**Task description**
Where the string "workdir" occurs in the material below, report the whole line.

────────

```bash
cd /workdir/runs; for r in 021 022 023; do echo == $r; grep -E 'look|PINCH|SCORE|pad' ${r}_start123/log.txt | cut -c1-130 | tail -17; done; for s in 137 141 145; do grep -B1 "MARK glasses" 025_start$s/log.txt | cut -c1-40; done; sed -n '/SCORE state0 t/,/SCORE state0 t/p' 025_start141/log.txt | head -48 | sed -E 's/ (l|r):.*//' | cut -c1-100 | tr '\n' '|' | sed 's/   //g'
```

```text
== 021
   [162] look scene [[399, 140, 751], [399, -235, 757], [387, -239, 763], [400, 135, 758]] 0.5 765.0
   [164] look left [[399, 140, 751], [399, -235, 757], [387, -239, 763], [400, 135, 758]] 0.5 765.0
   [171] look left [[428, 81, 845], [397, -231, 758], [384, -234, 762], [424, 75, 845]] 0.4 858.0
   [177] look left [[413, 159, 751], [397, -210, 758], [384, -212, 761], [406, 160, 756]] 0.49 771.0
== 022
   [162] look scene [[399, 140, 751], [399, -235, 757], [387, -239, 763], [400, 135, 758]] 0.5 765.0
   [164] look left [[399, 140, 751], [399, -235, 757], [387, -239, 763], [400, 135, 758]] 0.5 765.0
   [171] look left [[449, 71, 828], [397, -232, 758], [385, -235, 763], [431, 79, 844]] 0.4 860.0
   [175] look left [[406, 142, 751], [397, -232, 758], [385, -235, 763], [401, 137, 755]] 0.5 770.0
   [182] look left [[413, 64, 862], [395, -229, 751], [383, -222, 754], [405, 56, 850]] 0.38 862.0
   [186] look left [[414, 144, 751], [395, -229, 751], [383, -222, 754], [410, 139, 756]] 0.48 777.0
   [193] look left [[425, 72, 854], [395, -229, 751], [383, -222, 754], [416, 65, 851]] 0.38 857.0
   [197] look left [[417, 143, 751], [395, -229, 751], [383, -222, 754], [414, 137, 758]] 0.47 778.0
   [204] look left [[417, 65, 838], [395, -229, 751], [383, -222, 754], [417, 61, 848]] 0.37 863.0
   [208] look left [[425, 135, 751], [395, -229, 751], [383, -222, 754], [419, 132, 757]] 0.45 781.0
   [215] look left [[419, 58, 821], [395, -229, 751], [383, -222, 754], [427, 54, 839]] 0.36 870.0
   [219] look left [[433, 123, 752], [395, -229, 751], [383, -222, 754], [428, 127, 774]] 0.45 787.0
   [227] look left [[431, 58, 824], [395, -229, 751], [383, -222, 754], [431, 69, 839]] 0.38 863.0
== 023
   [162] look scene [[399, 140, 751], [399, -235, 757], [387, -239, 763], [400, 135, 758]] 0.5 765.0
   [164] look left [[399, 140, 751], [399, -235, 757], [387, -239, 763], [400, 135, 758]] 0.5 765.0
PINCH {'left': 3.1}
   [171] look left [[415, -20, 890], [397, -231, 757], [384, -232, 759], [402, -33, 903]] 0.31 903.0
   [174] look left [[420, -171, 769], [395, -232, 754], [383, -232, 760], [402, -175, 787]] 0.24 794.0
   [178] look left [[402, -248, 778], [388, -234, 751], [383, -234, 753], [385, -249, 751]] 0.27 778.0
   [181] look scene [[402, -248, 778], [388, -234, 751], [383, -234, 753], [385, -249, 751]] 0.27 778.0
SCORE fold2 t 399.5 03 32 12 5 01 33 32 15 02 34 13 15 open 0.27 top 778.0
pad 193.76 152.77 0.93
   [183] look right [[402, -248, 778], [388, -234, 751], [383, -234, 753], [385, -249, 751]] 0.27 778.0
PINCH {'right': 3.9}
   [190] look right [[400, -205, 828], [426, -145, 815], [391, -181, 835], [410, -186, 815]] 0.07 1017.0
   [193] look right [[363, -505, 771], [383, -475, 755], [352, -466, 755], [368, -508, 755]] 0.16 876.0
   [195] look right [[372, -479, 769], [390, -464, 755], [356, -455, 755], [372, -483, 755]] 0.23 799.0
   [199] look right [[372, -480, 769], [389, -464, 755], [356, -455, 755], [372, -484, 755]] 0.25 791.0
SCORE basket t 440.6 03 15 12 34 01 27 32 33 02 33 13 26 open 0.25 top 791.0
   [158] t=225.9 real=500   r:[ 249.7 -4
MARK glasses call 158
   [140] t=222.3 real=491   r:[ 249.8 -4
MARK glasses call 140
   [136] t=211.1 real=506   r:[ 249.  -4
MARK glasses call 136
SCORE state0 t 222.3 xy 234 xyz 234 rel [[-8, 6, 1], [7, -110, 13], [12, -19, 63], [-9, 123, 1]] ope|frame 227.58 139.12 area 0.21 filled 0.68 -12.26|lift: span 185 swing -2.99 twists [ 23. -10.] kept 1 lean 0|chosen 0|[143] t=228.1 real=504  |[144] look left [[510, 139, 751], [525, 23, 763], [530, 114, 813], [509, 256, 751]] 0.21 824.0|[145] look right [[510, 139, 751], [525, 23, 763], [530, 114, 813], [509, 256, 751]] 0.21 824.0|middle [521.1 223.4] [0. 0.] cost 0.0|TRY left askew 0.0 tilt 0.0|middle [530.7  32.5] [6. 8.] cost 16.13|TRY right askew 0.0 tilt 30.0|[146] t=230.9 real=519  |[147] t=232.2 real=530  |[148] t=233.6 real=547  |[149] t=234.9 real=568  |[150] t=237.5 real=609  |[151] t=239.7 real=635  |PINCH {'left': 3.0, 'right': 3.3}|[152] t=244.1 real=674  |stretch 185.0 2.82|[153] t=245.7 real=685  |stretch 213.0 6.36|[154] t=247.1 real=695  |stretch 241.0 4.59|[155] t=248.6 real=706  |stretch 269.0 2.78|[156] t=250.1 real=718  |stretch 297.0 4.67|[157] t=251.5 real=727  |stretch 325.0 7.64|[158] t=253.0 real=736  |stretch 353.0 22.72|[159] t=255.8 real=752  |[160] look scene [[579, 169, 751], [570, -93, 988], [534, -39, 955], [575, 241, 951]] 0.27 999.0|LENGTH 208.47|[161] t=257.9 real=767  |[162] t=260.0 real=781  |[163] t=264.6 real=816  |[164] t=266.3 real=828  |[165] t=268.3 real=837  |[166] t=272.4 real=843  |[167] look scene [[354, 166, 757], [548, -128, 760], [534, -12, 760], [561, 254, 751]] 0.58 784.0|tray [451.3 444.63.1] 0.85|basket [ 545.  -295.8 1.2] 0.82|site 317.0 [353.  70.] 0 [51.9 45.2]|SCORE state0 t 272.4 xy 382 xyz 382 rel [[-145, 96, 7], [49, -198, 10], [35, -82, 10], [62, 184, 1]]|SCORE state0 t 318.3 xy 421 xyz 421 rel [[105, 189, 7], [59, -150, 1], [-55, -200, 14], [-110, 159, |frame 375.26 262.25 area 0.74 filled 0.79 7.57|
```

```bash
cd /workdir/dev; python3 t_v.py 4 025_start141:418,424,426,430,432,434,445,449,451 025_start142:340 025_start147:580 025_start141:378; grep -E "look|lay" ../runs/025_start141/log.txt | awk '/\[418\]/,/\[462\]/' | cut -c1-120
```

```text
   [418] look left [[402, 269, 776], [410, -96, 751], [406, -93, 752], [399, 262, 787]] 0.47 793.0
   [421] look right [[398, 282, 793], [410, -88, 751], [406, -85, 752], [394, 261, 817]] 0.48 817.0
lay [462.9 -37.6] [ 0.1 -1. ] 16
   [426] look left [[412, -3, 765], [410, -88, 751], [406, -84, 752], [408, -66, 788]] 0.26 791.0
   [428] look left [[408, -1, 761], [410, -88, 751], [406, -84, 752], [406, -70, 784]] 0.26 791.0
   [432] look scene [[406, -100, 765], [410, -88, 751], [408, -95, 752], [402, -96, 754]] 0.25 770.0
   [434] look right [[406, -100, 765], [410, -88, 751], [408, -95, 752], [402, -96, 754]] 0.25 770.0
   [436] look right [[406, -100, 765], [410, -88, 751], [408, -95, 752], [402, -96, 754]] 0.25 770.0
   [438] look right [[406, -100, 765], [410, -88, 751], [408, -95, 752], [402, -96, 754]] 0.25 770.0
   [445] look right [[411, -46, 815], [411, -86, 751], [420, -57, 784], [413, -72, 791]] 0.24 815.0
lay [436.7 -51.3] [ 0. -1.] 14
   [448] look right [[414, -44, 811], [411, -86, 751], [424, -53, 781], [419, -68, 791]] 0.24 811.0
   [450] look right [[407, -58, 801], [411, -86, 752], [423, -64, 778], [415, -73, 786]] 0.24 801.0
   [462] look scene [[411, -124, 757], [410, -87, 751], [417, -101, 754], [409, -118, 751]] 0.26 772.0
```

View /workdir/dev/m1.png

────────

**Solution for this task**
cd /workdir/runs; for r in 021 022 023; do echo == $r; grep -E 'look|PINCH|SCORE|pad' ${r}_start123/log.txt | cut -c1-130 | tail -17; done; for s in 137 141 145; do grep -B1 "MARK glasses" 025_start$s/log.txt | cut -c1-40; done; sed -n '/SCORE state0 t/,/SCORE state0 t/p' 025_start141/log.txt | head -48 | sed -E 's/ (l|r):.*//' | cut -c1-100 | tr '\n' '|' | sed 's/   //g'
cd /workdir/dev; python3 t_v.py 4 025_start141:418,424,426,430,432,434,445,449,451 025_start142:340 025_start147:580 025_start141:378; grep -E "look|lay" ../runs/025_start141/log.txt | awk '/\[418\]/,/\[462\]/' | cut -c1-120
View /workdir/dev/m1.png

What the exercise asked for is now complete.